Как раз в этот момент Луна, бывшая в своей первой четверти, стала выплывать на горизонт, среди белого дня, легко и элегантно вырисовываясь на безоблачном небе, бледная, но совершенно ясно видимая для всех.

— Мне кажется, что ночное светило не обращает на нас ни малейшего внимания, дорогой мой Моони! — сказал он спустя немного времени, обернувшись к молодому ученому.

Тот улыбнулся веселой, добродушной улыбкой.

— Как, Когхилль! — сказал Моони, — неужели вы ожидали, будто я рассчитываю, что Луна по первому моему приглашению явится на мой зов, как ваш камердинер, когда вы ему позвоните, и в каких-нибудь три секунды прибудет сюда!?

— Хм! Черт побери! — воскликнул баронет.

— Это, видите ли, маленькое заблуждение, — продолжал все так же улыбаясь Норбер Моони, — немыслимо, чтобы все это совершилось так быстро! Не забудьте, какое расстояние отделяет нас от Луны!… Ей потребуется никак не менее шести дней восьми часов Двадцати одной минуты и сорока шести секунд, чтобы спуститься до нас, если мои расчеты верны. Из этого вы сами видите, что мы имеем в нашем распоряжении вполне достаточно времени, чтобы надлежащим образом подготовиться к этому чрезвычайному событию!

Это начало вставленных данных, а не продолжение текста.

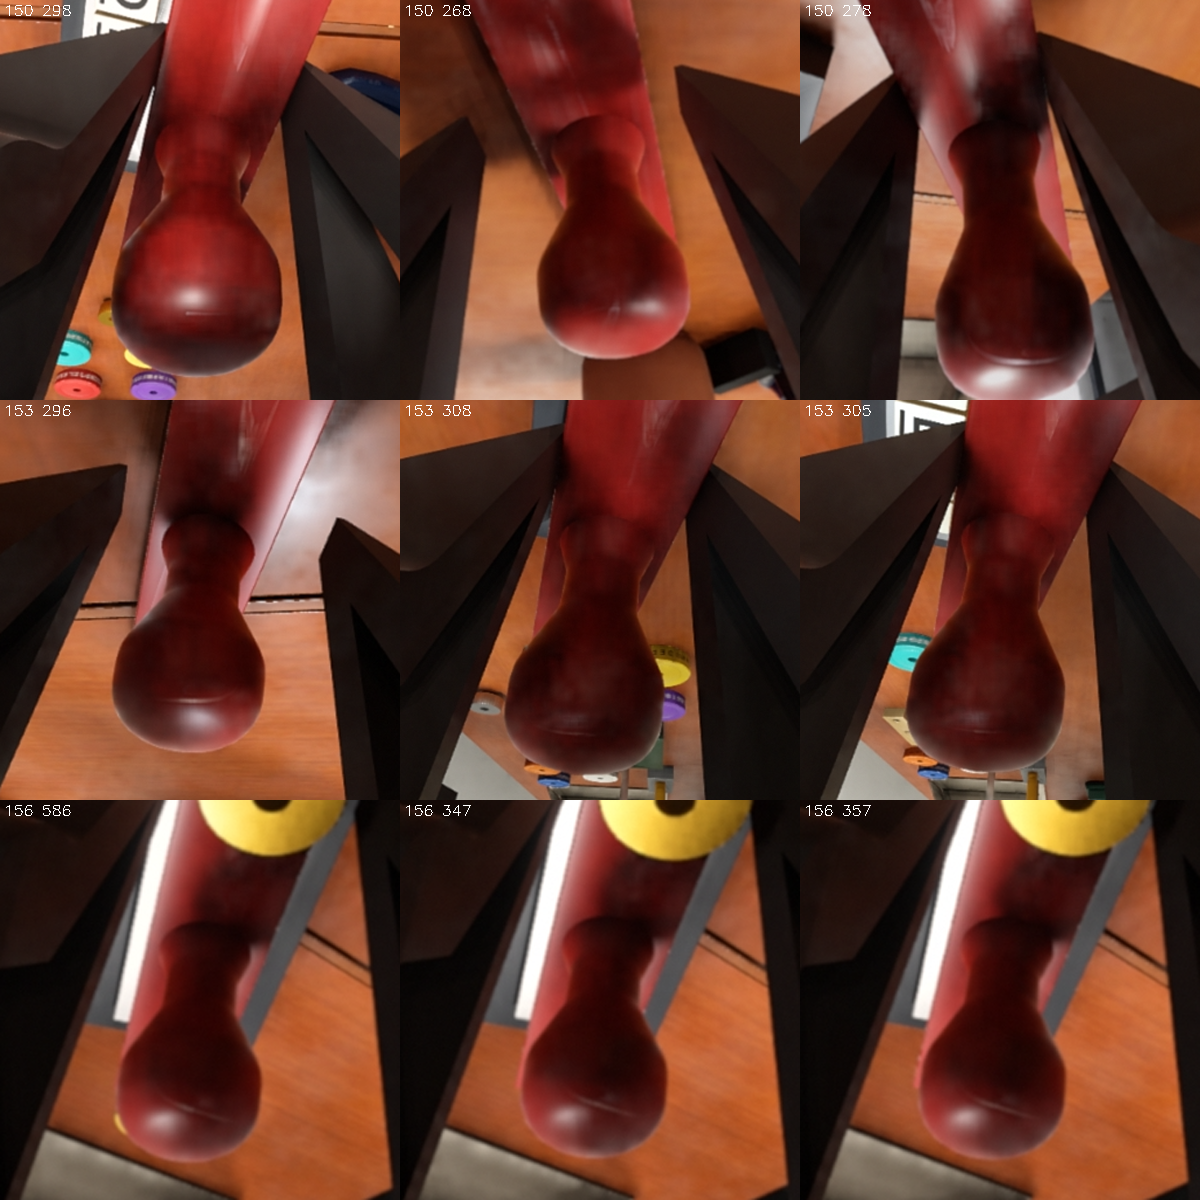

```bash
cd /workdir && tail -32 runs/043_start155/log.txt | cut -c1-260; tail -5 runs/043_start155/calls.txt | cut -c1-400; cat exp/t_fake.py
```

Баронет молчал, но, очевидно, еще далеко не был убежден в справедливости слов молодого астронома. Тем не менее он ни словом не высказал своего недоверия, а Норбер Моони со своей стороны не стал настаивать и убеждать его.

— Вы извините меня, — сказал немного погодя Норбер Моони, — я должен на минутку подняться наверх и сделать с помощью телескопа измерение диска Луны в данный момент.

С этими словами он прошел в галерею, где находились телескопы, и, заняв свое обычное место, стал заносить размер Лунного диска в том виде, в каком он представлялся ему в данный момент.

Затем в продолжение всего дня не было видно ни малейшего намека на тот опыт, который незаметно совершался на глазах у всех.

С наступлением же ночи, или, вернее, вечера, инсоляторы сами собой прекратили свое действие, как того и следовало ожидать, раз Солнце перестало снабжать их необходимым количеством теплоты. Но зато электрические аккумуляторы, приведенные в действие посредством простого поворота крана, автоматически заменили собой непосредственную работу машин, — и магнит Тэбали все время оставался насыщенным, как о том свидетельствовал магнетометр.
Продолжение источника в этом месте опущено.